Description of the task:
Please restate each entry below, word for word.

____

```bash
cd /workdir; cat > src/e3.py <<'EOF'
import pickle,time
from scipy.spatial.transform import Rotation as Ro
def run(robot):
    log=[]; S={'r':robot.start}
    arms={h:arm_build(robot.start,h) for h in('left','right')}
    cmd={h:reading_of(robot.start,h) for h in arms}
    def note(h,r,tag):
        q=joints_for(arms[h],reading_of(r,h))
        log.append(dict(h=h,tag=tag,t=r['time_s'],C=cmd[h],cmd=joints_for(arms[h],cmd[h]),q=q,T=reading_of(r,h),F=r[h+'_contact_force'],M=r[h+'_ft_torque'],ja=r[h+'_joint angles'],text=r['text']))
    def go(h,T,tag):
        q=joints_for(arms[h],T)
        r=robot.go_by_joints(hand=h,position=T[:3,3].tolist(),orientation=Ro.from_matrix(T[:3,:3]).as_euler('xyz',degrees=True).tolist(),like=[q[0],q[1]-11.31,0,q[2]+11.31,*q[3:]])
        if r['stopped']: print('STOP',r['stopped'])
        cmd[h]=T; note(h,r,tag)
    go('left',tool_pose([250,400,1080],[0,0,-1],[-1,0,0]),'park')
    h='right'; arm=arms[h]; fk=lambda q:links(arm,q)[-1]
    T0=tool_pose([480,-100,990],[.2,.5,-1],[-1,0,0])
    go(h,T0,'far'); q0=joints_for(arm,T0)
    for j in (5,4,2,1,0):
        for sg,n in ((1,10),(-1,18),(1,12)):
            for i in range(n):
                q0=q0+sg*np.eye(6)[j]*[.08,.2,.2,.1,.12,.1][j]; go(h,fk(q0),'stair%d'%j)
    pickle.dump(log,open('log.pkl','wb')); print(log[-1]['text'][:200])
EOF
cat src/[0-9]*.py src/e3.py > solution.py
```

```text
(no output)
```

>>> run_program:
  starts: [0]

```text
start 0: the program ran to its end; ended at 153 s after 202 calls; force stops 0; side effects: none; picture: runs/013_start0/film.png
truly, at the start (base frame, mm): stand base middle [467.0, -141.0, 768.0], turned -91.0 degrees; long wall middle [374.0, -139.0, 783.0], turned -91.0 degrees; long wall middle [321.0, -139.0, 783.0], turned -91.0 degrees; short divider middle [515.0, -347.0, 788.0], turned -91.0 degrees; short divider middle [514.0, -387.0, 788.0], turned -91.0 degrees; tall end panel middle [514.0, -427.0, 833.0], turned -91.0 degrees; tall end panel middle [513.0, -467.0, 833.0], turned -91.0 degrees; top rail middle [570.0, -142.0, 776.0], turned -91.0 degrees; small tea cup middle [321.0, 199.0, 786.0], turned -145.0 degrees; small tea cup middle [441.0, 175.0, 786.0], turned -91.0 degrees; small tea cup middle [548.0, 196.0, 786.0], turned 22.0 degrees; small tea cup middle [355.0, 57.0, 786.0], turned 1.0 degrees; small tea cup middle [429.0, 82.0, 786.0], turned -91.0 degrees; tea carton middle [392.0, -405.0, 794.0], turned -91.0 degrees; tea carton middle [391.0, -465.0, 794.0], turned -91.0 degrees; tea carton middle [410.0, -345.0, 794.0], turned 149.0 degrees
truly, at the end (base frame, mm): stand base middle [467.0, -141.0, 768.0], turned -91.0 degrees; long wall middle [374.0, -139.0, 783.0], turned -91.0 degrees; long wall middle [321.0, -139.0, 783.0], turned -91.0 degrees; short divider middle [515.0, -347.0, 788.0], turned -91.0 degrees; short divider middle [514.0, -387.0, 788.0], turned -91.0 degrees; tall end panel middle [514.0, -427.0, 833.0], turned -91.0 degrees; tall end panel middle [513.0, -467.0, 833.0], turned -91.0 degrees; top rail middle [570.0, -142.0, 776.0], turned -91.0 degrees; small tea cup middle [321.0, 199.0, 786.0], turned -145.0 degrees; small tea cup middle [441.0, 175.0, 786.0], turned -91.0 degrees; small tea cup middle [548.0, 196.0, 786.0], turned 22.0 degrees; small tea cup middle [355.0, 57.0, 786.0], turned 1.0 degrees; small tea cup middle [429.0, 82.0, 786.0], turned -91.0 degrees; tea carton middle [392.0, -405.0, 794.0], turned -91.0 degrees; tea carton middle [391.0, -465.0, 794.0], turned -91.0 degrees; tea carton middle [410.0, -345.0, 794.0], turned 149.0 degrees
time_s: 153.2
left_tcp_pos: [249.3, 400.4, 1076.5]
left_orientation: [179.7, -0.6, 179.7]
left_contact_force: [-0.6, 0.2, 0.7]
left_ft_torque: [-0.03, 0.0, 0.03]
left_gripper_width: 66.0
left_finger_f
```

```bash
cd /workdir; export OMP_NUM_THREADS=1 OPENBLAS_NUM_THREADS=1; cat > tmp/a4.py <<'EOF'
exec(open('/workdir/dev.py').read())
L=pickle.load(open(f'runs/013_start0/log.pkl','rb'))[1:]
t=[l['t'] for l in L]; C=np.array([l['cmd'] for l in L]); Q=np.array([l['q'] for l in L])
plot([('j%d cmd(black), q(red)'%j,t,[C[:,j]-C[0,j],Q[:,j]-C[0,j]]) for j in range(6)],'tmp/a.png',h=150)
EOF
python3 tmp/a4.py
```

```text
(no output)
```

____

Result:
```bash
cd /workdir; cat > src/e3.py <<'EOF'
import pickle,time
from scipy.spatial.transform import Rotation as Ro
def run(robot):
    log=[]; S={'r':robot.start}
    arms={h:arm_build(robot.start,h) for h in('left','right')}
    cmd={h:reading_of(robot.start,h) for h in arms}
    def note(h,r,tag):
        q=joints_for(arms[h],reading_of(r,h))
        log.append(dict(h=h,tag=tag,t=r['time_s'],C=cmd[h],cmd=joints_for(arms[h],cmd[h]),q=q,T=reading_of(r,h),F=r[h+'_contact_force'],M=r[h+'_ft_torque'],ja=r[h+'_joint angles'],text=r['text']))
    def go(h,T,tag):
        q=joints_for(arms[h],T)
        r=robot.go_by_joints(hand=h,position=T[:3,3].tolist(),orientation=Ro.from_matrix(T[:3,:3]).as_euler('xyz',degrees=True).tolist(),like=[q[0],q[1]-11.31,0,q[2]+11.31,*q[3:]])
        if r['stopped']: print('STOP',r['stopped'])
        cmd[h]=T; note(h,r,tag)
    go('left',tool_pose([250,400,1080],[0,0,-1],[-1,0,0]),'park')
    h='right'; arm=arms[h]; fk=lambda q:links(arm,q)[-1]
    T0=tool_pose([480,-100,990],[.2,.5,-1],[-1,0,0])
    go(h,T0,'far'); q0=joints_for(arm,T0)
    for j in (5,4,2,1,0):
        for sg,n in ((1,10),(-1,18),(1,12)):
            for i in range(n):
                q0=q0+sg*np.eye(6)[j]*[.08,.2,.2,.1,.12,.1][j]; go(h,fk(q0),'stair%d'%j)
    pickle.dump(log,open('log.pkl','wb')); print(log[-1]['text'][:200])
EOF
cat src/[0-9]*.py src/e3.py > solution.py
```

```text
(no output)
```

>>> run_program:
  starts: [0]

```text
start 0: the program ran to its end; ended at 153 s after 202 calls; force stops 0; side effects: none; picture: runs/013_start0/film.png
truly, at the start (base frame, mm): stand base middle [467.0, -141.0, 768.0], turned -91.0 degrees; long wall middle [374.0, -139.0, 783.0], turned -91.0 degrees; long wall middle [321.0, -139.0, 783.0], turned -91.0 degrees; short divider middle [515.0, -347.0, 788.0], turned -91.0 degrees; short divider middle [514.0, -387.0, 788.0], turned -91.0 degrees; tall end panel middle [514.0, -427.0, 833.0], turned -91.0 degrees; tall end panel middle [513.0, -467.0, 833.0], turned -91.0 degrees; top rail middle [570.0, -142.0, 776.0], turned -91.0 degrees; small tea cup middle [321.0, 199.0, 786.0], turned -145.0 degrees; small tea cup middle [441.0, 175.0, 786.0], turned -91.0 degrees; small tea cup middle [548.0, 196.0, 786.0], turned 22.0 degrees; small tea cup middle [355.0, 57.0, 786.0], turned 1.0 degrees; small tea cup middle [429.0, 82.0, 786.0], turned -91.0 degrees; tea carton middle [392.0, -405.0, 794.0], turned -91.0 degrees; tea carton middle [391.0, -465.0, 794.0], turned -91.0 degrees; tea carton middle [410.0, -345.0, 794.0], turned 149.0 degrees
truly, at the end (base frame, mm): stand base middle [467.0, -141.0, 768.0], turned -91.0 degrees; long wall middle [374.0, -139.0, 783.0], turned -91.0 degrees; long wall middle [321.0, -139.0, 783.0], turned -91.0 degrees; short divider middle [515.0, -347.0, 788.0], turned -91.0 degrees; short divider middle [514.0, -387.0, 788.0], turned -91.0 degrees; tall end panel middle [514.0, -427.0, 833.0], turned -91.0 degrees; tall end panel middle [513.0, -467.0, 833.0], turned -91.0 degrees; top rail middle [570.0, -142.0, 776.0], turned -91.0 degrees; small tea cup middle [321.0, 199.0, 786.0], turned -145.0 degrees; small tea cup middle [441.0, 175.0, 786.0], turned -91.0 degrees; small tea cup middle [548.0, 196.0, 786.0], turned 22.0 degrees; small tea cup middle [355.0, 57.0, 786.0], turned 1.0 degrees; small tea cup middle [429.0, 82.0, 786.0], turned -91.0 degrees; tea carton middle [392.0, -405.0, 794.0], turned -91.0 degrees; tea carton middle [391.0, -465.0, 794.0], turned -91.0 degrees; tea carton middle [410.0, -345.0, 794.0], turned 149.0 degrees
time_s: 153.2
left_tcp_pos: [249.3, 400.4, 1076.5]
left_orientation: [179.7, -0.6, 179.7]
left_contact_force: [-0.6, 0.2, 0.7]
left_ft_torque: [-0.03, 0.0, 0.03]
left_gripper_width: 66.0
left_finger_f
```

```bash
cd /workdir; export OMP_NUM_THREADS=1 OPENBLAS_NUM_THREADS=1; cat > tmp/a4.py <<'EOF'
exec(open('/workdir/dev.py').read())
L=pickle.load(open(f'runs/013_start0/log.pkl','rb'))[1:]
t=[l['t'] for l in L]; C=np.array([l['cmd'] for l in L]); Q=np.array([l['q'] for l in L])
plot([('j%d cmd(black), q(red)'%j,t,[C[:,j]-C[0,j],Q[:,j]-C[0,j]]) for j in range(6)],'tmp/a.png',h=150)
EOF
python3 tmp/a4.py
```

```text
(no output)
```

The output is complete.